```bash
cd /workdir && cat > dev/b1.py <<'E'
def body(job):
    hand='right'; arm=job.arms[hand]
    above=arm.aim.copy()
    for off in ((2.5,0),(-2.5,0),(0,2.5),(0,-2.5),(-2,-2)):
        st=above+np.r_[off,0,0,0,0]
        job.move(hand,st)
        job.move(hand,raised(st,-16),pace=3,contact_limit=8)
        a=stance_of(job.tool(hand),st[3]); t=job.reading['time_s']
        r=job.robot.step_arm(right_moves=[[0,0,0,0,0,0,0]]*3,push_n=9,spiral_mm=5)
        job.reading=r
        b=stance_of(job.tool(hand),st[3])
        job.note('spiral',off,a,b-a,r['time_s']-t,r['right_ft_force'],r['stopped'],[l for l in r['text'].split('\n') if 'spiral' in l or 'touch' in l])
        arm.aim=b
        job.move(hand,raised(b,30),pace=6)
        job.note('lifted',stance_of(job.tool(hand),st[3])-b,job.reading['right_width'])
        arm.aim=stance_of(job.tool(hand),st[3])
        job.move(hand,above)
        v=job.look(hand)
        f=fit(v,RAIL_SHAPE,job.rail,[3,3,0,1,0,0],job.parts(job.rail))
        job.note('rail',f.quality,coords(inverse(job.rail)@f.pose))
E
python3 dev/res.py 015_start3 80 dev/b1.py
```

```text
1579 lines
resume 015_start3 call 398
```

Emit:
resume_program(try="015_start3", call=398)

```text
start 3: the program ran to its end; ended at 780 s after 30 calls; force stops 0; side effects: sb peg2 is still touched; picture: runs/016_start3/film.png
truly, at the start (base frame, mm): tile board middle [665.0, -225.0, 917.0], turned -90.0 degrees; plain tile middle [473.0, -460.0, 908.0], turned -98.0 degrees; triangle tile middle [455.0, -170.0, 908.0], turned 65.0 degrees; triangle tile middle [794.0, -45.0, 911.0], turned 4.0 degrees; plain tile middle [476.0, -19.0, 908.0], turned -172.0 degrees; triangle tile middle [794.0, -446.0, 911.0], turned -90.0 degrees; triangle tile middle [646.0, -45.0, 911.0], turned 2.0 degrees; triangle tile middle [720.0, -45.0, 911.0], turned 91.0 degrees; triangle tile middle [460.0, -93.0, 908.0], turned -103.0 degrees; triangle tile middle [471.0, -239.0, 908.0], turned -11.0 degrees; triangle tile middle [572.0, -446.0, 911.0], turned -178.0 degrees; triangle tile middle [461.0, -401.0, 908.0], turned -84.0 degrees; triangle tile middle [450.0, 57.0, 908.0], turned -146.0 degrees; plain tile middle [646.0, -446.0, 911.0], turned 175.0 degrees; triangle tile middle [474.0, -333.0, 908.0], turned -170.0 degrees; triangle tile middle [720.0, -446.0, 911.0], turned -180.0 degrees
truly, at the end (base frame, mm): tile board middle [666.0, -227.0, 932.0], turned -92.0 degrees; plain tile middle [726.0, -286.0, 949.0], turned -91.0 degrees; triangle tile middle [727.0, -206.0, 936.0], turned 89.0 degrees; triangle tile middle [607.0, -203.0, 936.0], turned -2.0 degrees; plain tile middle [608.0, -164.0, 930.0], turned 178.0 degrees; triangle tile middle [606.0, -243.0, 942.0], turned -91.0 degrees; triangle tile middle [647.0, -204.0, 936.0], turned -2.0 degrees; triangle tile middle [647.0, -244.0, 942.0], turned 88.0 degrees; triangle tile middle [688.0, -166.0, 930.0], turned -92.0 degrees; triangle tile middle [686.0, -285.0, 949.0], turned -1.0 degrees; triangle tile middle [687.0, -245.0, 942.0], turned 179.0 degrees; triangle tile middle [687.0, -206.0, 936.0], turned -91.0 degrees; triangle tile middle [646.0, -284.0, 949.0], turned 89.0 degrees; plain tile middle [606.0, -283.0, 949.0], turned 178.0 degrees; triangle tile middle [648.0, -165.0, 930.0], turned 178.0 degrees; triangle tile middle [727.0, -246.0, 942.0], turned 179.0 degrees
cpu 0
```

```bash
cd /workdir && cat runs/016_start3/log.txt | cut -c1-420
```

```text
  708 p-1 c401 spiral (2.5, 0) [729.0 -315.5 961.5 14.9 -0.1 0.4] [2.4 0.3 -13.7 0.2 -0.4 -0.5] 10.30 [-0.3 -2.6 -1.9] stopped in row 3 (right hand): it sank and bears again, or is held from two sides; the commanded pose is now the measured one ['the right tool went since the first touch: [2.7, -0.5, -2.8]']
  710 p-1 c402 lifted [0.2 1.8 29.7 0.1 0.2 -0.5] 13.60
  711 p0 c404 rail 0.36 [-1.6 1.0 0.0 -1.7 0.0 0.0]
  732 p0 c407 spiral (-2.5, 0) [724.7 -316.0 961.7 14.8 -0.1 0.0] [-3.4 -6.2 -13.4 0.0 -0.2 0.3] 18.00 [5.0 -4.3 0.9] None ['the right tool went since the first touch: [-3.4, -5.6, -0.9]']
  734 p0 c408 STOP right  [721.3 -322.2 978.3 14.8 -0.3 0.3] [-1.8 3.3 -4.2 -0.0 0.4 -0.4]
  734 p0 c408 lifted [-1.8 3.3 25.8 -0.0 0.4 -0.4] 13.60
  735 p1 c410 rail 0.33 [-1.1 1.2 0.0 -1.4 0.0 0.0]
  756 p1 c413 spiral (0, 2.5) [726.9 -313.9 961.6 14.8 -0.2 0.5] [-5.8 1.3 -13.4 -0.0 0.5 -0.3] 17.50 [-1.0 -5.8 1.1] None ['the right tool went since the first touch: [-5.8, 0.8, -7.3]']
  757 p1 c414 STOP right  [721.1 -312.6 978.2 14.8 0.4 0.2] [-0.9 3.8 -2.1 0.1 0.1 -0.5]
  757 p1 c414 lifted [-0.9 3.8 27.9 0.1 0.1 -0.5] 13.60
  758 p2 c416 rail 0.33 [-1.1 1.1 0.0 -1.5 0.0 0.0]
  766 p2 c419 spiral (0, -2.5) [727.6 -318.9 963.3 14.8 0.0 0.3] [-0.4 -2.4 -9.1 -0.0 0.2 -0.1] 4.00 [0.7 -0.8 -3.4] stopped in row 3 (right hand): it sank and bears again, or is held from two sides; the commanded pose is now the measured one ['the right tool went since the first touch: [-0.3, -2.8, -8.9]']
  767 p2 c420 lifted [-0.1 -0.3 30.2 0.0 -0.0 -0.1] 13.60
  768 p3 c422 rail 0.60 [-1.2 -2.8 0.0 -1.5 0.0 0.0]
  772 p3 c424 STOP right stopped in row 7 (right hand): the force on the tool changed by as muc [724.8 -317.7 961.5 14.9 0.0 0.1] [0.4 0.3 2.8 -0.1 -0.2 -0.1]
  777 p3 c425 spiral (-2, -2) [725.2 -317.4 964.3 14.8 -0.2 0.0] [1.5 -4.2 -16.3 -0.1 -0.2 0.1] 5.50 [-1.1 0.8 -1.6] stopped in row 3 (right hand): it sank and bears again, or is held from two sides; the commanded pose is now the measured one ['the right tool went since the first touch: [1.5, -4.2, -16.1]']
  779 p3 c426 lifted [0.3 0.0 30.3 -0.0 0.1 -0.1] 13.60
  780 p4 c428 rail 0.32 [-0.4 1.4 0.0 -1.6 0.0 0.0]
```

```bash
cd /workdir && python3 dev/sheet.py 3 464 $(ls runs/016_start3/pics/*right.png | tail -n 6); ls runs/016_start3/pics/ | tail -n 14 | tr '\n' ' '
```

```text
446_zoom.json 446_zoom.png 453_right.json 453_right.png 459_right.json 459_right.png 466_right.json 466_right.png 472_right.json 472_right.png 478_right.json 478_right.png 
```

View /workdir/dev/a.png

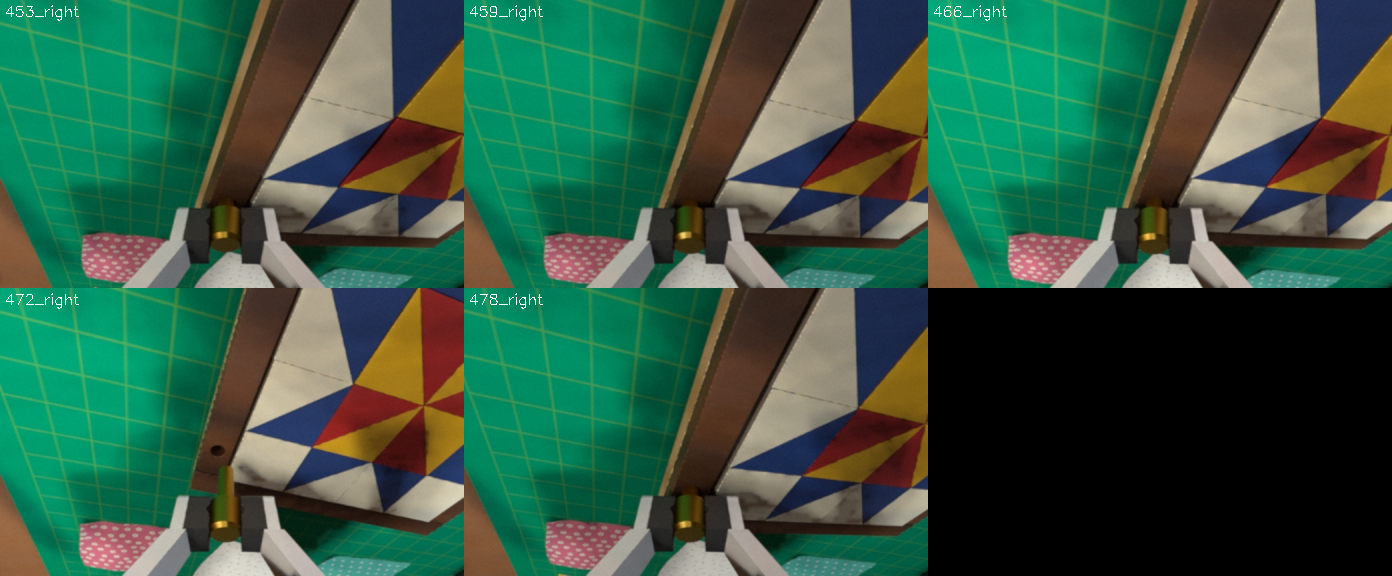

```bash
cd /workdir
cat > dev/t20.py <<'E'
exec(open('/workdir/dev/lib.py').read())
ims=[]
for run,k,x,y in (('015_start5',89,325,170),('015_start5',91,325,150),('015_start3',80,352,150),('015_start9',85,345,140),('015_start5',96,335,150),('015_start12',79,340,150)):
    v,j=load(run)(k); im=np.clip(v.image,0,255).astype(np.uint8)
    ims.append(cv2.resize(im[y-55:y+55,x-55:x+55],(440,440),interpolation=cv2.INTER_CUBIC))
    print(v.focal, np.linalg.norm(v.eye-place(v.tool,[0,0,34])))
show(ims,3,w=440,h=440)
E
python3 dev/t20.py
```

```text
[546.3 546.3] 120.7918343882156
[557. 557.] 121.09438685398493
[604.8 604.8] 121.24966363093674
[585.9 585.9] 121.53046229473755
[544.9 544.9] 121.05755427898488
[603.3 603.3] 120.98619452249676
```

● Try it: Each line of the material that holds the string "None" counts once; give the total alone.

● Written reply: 2